European Central Bank to Accelerate Asset Purchases to Combat Rising Bond Yields

By Laurie Laird

LONDON (MaceNews) – The European Central Bank will accelerate purchases under its crisis quantitative easing programme, but otherwise left policy unchanged at Thursday’s Governing Council meeting, as it confronted the recent rise in bond yields.

“There was consensus at the table of the Governing Council today,” said ECB President Christine Lagarde, briefing reporters virtually following the rate-setting meeting.

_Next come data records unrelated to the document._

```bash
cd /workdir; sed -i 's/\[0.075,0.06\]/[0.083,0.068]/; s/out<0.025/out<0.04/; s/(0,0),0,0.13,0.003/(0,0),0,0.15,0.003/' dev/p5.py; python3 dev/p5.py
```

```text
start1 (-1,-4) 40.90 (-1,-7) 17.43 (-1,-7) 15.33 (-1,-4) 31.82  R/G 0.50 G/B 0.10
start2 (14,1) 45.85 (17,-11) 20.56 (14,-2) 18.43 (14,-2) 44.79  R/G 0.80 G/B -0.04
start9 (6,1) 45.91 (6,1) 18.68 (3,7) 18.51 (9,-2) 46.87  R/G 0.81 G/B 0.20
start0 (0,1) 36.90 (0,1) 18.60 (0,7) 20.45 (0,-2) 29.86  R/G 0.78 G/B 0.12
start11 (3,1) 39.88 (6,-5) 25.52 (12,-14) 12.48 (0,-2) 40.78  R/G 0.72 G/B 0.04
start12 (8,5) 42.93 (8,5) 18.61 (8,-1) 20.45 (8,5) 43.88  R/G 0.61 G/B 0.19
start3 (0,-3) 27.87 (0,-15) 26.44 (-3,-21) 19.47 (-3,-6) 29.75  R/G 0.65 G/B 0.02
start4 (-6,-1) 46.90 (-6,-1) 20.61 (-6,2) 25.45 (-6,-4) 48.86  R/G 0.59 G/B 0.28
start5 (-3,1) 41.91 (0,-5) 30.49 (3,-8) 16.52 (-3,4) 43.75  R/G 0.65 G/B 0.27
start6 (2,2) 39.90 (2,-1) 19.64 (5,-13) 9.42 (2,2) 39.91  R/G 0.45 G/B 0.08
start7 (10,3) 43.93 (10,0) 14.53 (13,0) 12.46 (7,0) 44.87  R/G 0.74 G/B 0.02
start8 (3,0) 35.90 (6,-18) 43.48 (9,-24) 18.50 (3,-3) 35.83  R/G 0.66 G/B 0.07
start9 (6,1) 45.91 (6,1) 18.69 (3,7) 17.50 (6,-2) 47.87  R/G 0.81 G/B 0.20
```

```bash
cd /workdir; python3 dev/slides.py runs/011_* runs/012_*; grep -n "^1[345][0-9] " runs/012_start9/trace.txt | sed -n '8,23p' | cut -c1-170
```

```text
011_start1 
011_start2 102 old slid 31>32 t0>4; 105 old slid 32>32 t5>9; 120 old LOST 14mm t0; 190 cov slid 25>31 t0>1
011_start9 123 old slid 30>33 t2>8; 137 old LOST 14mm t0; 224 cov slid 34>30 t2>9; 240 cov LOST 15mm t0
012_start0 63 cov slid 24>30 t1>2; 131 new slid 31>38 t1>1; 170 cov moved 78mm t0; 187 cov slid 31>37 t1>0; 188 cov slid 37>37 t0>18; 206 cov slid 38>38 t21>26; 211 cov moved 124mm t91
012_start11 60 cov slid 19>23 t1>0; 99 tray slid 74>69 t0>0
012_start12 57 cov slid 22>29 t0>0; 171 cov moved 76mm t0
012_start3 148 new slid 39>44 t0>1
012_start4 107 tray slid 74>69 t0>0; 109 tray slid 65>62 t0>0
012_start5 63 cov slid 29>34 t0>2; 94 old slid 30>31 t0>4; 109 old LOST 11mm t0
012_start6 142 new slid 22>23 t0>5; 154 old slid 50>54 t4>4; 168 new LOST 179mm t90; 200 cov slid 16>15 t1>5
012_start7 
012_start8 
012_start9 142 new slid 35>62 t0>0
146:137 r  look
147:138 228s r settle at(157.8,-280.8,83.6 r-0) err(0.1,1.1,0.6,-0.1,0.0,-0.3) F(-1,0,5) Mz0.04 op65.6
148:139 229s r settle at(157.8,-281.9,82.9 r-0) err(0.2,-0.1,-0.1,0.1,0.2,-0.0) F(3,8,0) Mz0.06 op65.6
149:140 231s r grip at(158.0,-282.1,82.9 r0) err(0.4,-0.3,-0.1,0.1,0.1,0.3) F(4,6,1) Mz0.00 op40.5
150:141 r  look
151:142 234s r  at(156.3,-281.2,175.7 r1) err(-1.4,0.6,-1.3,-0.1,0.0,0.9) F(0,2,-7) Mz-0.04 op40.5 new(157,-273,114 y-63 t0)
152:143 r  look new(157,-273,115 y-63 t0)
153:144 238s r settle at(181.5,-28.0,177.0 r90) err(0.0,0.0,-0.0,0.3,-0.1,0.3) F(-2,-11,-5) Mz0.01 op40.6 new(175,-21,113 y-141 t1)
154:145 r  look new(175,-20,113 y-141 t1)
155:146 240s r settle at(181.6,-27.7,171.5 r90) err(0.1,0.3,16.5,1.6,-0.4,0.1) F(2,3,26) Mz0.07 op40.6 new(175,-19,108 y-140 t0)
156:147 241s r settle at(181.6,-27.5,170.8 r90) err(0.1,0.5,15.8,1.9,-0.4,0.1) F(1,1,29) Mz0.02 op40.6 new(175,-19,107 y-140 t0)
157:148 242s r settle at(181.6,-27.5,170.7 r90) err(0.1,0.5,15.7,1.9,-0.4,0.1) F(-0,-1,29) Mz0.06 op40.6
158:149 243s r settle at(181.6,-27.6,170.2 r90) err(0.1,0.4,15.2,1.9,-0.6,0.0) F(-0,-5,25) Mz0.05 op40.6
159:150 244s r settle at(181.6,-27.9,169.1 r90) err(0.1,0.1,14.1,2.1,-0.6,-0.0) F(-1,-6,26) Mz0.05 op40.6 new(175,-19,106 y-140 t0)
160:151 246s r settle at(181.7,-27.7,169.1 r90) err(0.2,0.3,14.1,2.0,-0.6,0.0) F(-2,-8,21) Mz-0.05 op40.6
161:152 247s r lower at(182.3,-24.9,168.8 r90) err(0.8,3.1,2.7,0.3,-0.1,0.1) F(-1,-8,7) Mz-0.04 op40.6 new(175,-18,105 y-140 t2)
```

Members of the council have sent mixed signals over the surge in bond yields over recent weeks. Earlier this month, Executive Board member Fabio Panetta said the increase was “unwelcome and should be resisted,” countering hawkish comments from Bundesbank President Jens Weidmann, who warned of potential tightening should inflation rise to his forecast of 3%. The head of the Bundesbank did not have a vote at Thursday meeting under the Governing Council’s rotating system.

ECB bond holdings under its Pandemic Emergency Purchase Programme increased by €11.9 billion in the week ending 3 March, down from €12.0 billion the previous week and an average of over €18 billion since the programme began last year, confounding analysts who expected an acceleration of purchases as sovereign yield climb.

But Lagarde defended the timing of the announcement, stressing that quickening the pace on a “quarterly basis is convenient,” given the “fresh data and fresh information” available to the Governing Council ahead of regular rate-setting meetings.

The Council modestly increased its 2021 growth forecast to 4.0% from the 3.9% gain predicted in December, but lifted its inflation forecast more dramatically, to 1.5% this year from the 1.0% projected three months ago. Given “technical and temporary factors” such as the rise in German value-added tax at the start of the year and the increase in energy prices from low levels in 2020, inflation could hit 2% by year end, Lagarde added.

However, inflation will fall to an annual rate of 1.1% next year before recovering to 1.4% in 2023, remaining well below the ECB’s target of close to but below 2%.

The latest forecasts do not include a lift from the $1.9 trillion U.S. stimulus package, but the “Biden plan is going to have an impact” on the global economy, said Lagarde, adding that the ECB’s June forecast will reflect the effect of additional U.S. spending. But she warned against “overestimating” the impact of U.S. fiscal policy on the eurozone economy.